In the present study, we do not seek to resolve these complex issues. Rather, we aimed to present the analysis with minimal human interpretation, allowing readers to evaluate whether the observed conceptual shifts reflect improved identification of previously overlooked cases or a broadening of diagnostic boundaries that may carry a risk of overdiagnosis (37, 38). Accordingly, we suggest that future discussions consider these findings in light of the DSM’s own definition of a mental disorder, which emphasizes “clinically significant disturbance” and cautions against diagnosing “an expectable or culturally approved response to a common stressor” or “conflicts that are primarily between the individual and society” (5).
Limitations
5.1
While this study provides a well-validated analysis of ADHD-related texts, several limitations should be acknowledged. First, the study focused exclusively on DSM texts, which, while serving as the most authoritative psychiatric classification system, represent only one aspect of how ADHD is conceptualized. The evolution of ADHD is influenced by broader forces, including empirical research, clinical practice, educational policies, and public discourse. Second, while this study critically examined shifts in the DSM’s portrayal of ADHD, it did not empirically assess their impact on real-world clinical practice, such as changes in prevalence rates, prescribing patterns, or patient outcomes. Future research should integrate real-world data to examine how DSM modifications translate into clinical decision-making.

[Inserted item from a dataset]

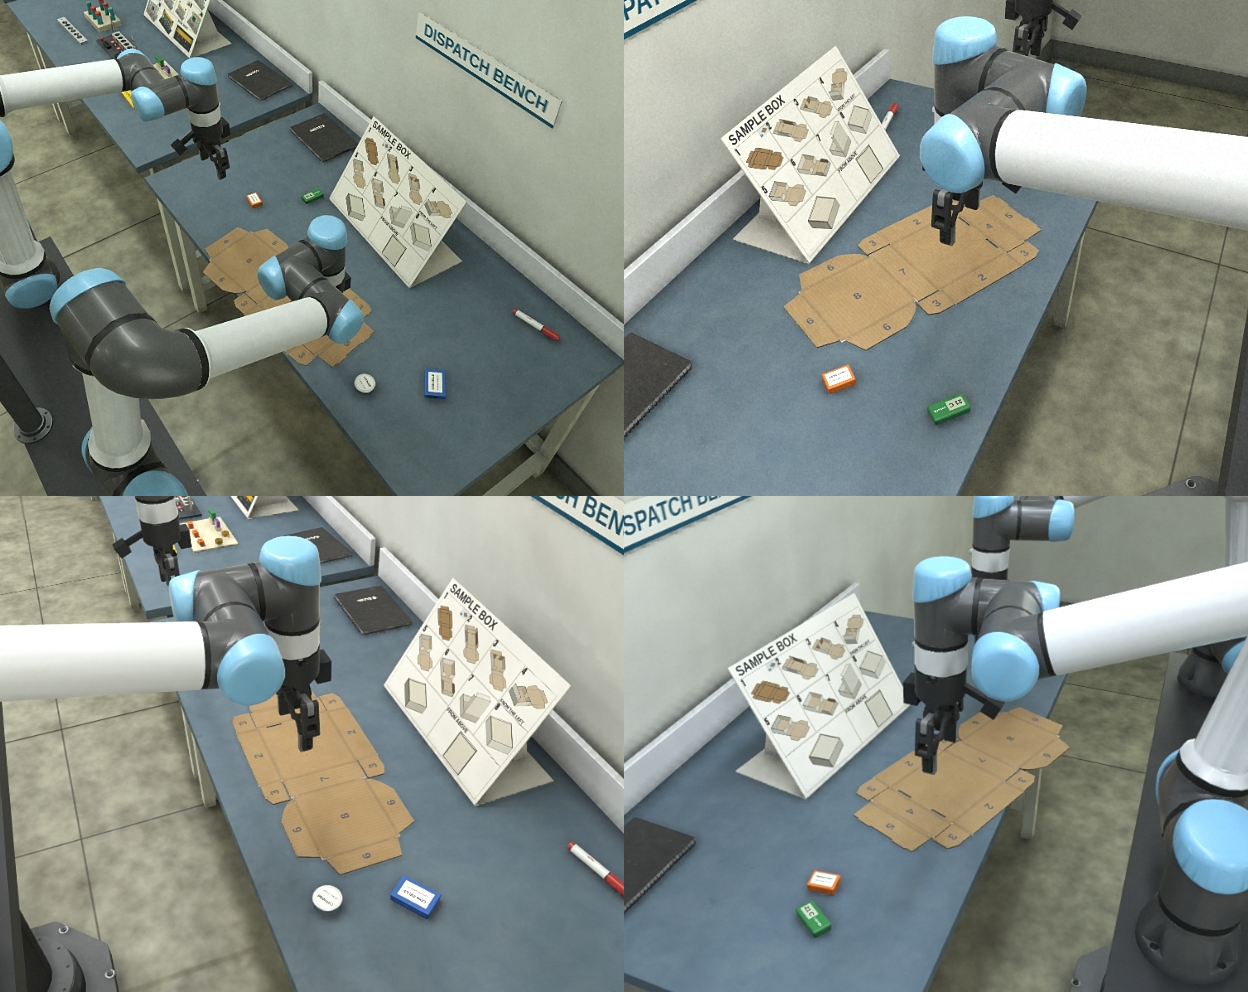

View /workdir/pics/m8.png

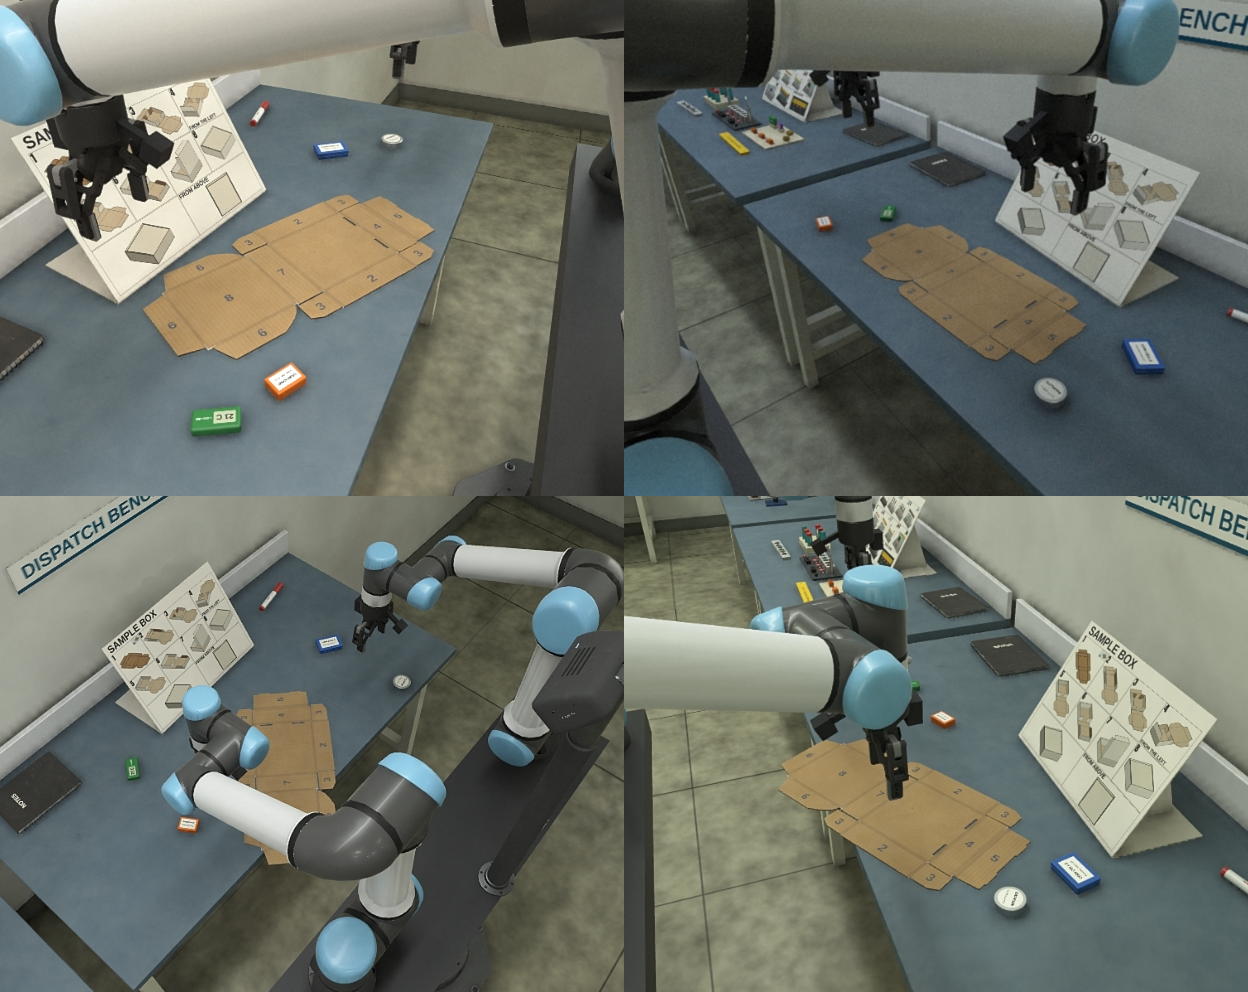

Third, while the analytical pipeline is fully transparent and can be re-applied to the same DSM corpus, the proprietary and continuously evolving nature of AI language models limits exact output-level reproducibility. Ongoing model updates may lead to variation in specific phrasing, although the analysis is designed to promote robustness at the level of quotation-grounded patterns rather than identical model-generated wording. Fourth, AI models are susceptible to biases based on their training data, including frequency effects that may skew their focus toward more recent DSM editions. Finally, AI models function as black-box systems, meaning their internal decision-making processes remain opaque (39). Although cross-validation measures were implemented and models were required to support all findings with verbatim DSM quotations to mitigate biases and hallucinations, human expertise remains essential for interpreting findings and contextualizing them within the broader scientific and clinical landscape.
Future studies may benefit from utilizing open-weight AI models, which make their parameters publicly available, improving transparency, reproducibility, and researcher control over the analysis. Additionally, integrating hybrid methodologies that combine AI analysis with traditional qualitative research may further strengthen findings by providing a more nuanced understanding of ADHD’s evolving conceptualization. Despite these limitations, this study establishes a structured, transparent, and replicable foundation for future research, offering valuable insights for researchers, clinicians, and policymakers seeking to better understand the shifting diagnostic landscape of ADHD.